I noticed, however, that he got Balzac wrong! He treats Le Pere Goriot as showing the utter futility of using personal effort to get rich, as opposed to relying on inheritance. Yet Goriot's closest thing to a lead character is Eugene de Rastignac, who is surely the preeminent arriviste or social climber in all of French literature. Rastignac learns in the novel (from the famous Vautrin speech) that there is simply no point to his seeking wealth as a lawyer. The returns would simply be too small, deferred, and uncertain. But he doesn't give up on social climbing through personal effort - rather, he learns that a better career choice is that of social parasite (e.g., going to salons, seducing rich women who can help him, trying to inveigle or finagle their husbands, etc.).
That paper plus my ECS training and my sense that the legal and economics literatures about high-end inequality were missing something led to a book, Literature and Inequality, that features 9 studies of classic French, British, and American novels from the nineeteenth through the early twentieth century. That was going to be Part 1, and then Part 2 would hypothetically feature 9 more recent British and American works (e.g., Waugh, Wodehouse, Gatsby, Bonfire of the Vanities, and several others TBD).

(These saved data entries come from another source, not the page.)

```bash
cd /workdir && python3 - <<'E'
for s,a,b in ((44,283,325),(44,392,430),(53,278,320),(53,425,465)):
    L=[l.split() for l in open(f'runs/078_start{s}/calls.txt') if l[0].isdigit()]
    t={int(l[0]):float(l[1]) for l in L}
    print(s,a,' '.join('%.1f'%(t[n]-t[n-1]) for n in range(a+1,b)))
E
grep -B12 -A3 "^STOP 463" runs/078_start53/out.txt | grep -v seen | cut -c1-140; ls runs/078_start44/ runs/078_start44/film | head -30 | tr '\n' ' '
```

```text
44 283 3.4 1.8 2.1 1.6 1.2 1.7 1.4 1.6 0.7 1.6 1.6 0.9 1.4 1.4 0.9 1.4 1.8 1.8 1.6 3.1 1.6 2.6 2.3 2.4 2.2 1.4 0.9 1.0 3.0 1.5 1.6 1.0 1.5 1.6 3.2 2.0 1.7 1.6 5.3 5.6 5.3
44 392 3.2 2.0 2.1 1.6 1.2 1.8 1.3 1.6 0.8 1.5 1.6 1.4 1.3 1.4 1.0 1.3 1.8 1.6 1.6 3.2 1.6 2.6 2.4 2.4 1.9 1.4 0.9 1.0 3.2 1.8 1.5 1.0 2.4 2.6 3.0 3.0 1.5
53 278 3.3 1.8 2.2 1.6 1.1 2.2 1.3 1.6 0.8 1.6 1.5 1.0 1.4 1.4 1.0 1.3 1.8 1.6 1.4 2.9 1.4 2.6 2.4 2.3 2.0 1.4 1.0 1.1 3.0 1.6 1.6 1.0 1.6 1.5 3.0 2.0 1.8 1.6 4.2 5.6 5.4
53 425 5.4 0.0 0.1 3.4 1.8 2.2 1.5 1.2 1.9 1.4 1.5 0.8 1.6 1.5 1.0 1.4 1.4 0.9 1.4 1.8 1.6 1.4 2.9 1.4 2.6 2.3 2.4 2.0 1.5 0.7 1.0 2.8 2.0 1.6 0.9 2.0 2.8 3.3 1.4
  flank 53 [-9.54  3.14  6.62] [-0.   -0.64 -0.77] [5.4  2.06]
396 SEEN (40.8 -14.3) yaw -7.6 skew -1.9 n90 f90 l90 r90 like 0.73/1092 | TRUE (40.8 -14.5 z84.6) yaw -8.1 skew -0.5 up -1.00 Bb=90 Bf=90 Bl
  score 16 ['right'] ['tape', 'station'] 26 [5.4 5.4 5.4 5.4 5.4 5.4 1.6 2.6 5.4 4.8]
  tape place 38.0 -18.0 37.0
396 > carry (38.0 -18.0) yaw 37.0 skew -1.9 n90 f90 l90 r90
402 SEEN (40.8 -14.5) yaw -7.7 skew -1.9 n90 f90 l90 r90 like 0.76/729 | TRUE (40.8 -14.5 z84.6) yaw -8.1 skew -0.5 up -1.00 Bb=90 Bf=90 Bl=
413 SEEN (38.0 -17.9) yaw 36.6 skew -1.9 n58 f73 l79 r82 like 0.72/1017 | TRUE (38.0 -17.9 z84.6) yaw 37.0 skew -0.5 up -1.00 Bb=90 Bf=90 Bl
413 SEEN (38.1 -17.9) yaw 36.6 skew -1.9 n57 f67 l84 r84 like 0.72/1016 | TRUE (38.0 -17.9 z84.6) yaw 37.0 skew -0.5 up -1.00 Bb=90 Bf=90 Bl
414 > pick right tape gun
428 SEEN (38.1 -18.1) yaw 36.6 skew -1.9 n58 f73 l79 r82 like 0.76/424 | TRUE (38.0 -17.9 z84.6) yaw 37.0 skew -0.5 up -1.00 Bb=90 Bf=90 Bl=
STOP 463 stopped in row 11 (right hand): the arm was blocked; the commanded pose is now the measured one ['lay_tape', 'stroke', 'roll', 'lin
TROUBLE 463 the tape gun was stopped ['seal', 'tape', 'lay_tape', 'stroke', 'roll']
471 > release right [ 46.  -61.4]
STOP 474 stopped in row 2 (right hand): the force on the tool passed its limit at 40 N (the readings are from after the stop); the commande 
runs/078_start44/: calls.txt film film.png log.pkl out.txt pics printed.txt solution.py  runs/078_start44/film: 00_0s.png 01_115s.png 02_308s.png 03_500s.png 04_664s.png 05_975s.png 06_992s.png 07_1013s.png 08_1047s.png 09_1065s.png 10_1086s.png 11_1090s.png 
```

But then I realized that I didn't want to write Part 2. Instead, I'd do something much shorter, focused on the US setting where I feel more sure-footed, and shifting the emphasis to factors that might help to explain the rise of Trump and American fascism.
In particular, I was interested in the role played by the tensions between two deeply rooted American cultural ideals: egalitarianism (at least for white males) and what I call market meritocracy, or the view that everyone has a fair chance, and that market outcomes decide who is worthy and who is not. (Suggesting that the "winners" deserve everything that the market gives them, while the "losers" deserve nothing but hatred and scorn.)
The book has three main substantive chapters (leaving aside the Introduction and Conclusion). The first discusses the John Galt speech in Ayn Rand's Atlas Shrugged, and compares it to a much less malignant late 19th century entry in the so-called success literature genre, Russell Conwell's Acres of Diamonds speech, which he gave to paying audience thousands of times between 1870 and 1925, thereby earning enough moolah to found Temple University.
The last chapter compares 2 movies that have a surprising amount in common, apart from the pervasive cultural influences of their very different eras: Frank Capra's It's a Wonderful Life from 1946, and Martin Scorsese's The Wolf of Wall Street from 2013.
The middle chapter, which I presented at the workshop and will recapitulate briefly in a follow-up blog post to this one, discusses The Great Gatsby.